Roberts died Tuesday due to complications from breast cancer, according to a family statement.
A bestselling author and Emmy Award winner, Roberts was one of NPR’s most recognizable voices and is considered one of a handful of pioneering female journalists — along with Nina Totenberg, Linda Wertheimer and Susan Stamberg — who helped shape the public broadcaster’s sound and culture at a time when few women held prominent roles in journalism.
Having so many female voices at a national broadcaster was nothing short of revolutionary in the 1970s, NPR national political correspondent Mara Liasson recalled in an interview with The Daily Princetonian earlier this year.
“[W]e called them the Founding Mothers of NPR, or sometimes we called them the Fallopian Club,” she said.

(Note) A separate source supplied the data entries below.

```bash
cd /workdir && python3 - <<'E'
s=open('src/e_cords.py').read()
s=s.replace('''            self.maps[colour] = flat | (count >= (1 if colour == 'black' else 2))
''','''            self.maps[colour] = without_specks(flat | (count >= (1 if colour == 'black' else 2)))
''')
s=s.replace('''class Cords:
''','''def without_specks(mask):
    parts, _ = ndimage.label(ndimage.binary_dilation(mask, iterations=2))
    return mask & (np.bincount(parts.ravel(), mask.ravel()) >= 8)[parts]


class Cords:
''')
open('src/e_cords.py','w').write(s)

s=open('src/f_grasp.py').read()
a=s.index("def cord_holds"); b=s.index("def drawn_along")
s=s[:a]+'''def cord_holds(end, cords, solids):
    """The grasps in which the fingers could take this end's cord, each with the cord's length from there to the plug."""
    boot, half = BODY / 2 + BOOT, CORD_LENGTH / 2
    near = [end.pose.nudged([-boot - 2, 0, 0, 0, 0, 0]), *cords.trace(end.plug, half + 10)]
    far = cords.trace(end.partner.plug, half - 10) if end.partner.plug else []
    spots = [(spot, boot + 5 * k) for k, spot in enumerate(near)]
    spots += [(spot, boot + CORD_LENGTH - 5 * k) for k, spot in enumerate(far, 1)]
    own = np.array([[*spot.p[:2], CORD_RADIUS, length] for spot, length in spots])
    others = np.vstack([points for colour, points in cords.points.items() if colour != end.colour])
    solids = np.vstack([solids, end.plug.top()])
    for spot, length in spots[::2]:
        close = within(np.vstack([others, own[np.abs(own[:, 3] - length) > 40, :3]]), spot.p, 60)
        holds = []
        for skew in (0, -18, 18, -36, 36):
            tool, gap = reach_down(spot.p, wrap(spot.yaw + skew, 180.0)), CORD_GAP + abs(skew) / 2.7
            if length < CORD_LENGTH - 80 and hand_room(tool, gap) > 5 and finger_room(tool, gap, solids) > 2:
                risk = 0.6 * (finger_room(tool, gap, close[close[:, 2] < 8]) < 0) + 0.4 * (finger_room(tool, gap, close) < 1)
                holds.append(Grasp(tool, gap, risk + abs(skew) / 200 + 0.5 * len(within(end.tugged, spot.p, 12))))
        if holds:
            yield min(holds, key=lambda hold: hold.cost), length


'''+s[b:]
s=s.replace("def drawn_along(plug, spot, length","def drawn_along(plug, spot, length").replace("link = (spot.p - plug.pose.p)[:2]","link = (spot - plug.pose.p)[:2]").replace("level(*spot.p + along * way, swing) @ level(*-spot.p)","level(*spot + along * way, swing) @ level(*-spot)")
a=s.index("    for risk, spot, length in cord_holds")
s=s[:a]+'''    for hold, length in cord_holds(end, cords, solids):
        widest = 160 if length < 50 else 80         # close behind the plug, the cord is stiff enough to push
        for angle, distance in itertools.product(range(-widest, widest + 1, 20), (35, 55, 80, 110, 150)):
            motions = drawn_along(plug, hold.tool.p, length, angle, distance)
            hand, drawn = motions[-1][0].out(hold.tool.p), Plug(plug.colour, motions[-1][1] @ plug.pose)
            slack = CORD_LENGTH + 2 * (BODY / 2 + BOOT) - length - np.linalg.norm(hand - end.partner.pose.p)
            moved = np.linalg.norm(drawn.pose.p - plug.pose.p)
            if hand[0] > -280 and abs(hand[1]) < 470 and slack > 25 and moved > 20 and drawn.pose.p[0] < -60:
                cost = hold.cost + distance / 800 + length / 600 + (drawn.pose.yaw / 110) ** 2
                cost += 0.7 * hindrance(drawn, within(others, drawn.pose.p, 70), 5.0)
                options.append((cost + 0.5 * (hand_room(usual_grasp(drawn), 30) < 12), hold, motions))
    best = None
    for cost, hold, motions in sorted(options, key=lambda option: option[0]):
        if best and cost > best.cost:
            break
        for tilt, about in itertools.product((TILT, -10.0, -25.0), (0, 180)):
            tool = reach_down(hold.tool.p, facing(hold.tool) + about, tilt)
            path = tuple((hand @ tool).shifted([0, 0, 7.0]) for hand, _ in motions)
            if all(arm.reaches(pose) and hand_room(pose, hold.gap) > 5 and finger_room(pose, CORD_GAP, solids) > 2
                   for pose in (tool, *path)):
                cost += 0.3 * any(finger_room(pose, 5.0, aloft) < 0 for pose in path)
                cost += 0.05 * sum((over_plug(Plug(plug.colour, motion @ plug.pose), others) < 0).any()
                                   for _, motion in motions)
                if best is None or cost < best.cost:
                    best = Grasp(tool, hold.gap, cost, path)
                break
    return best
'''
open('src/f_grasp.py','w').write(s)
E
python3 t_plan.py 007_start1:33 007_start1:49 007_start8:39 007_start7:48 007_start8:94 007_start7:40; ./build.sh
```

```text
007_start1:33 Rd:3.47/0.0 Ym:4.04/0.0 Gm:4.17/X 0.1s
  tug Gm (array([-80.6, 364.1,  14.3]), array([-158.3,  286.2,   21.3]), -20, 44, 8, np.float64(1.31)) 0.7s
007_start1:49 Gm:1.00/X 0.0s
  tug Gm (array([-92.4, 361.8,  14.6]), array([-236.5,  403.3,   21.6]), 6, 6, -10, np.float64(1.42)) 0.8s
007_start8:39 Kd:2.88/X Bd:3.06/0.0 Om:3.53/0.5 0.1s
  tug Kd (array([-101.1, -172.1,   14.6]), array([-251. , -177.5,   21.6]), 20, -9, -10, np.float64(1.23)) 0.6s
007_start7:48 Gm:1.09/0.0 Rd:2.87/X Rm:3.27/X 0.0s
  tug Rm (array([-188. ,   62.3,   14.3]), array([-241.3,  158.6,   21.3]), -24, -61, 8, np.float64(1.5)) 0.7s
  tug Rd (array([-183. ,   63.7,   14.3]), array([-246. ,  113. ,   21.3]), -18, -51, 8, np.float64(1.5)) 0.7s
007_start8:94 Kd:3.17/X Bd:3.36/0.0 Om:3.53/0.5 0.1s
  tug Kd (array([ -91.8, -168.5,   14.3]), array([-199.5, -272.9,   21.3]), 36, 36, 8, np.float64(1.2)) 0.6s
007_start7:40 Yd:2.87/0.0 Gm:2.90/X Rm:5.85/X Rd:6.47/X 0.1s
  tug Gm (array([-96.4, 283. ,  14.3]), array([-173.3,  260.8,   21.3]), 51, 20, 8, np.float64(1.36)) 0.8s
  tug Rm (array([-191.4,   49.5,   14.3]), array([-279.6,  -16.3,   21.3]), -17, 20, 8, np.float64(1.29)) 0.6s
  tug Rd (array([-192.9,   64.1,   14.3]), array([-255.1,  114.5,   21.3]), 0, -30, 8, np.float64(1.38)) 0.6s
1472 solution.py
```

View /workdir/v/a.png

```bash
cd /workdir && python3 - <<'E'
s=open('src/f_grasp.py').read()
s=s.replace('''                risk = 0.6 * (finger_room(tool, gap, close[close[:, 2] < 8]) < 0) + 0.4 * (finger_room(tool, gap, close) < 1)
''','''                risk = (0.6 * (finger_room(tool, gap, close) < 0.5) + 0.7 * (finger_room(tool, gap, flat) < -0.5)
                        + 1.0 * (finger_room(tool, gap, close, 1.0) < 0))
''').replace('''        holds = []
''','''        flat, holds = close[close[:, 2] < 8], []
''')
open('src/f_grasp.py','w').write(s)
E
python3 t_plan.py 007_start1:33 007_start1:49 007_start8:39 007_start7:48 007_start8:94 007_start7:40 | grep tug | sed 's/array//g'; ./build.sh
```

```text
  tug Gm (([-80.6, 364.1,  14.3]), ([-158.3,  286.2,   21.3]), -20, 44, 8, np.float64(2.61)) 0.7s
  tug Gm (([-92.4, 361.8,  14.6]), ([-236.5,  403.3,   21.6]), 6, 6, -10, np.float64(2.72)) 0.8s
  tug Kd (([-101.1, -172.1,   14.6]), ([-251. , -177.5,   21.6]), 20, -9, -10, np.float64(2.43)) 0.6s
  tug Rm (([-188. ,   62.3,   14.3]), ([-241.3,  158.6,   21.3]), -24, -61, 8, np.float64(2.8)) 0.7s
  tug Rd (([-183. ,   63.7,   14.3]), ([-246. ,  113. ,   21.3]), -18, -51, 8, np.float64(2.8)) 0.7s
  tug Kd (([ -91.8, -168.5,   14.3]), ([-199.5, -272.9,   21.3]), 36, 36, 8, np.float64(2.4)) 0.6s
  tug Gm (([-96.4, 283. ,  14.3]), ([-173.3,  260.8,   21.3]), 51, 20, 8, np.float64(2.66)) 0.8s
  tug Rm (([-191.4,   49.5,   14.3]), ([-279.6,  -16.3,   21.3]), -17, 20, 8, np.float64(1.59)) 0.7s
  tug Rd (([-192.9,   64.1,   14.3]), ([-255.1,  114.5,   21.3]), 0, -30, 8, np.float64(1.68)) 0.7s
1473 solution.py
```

Liasson said it wasn’t so much that NPR had a mission for gender equality, but that the network’s pay, which was well below the commercial networks of the day, resulted in “a lot of really great women who were in prominent positions there and who helped other women.”
By the time Roberts joined ABC News in 1988 — while retaining a part-time role as a political commentator at NPR that she maintained until her death — women were increasingly commonplace at broadcast networks and newspapers.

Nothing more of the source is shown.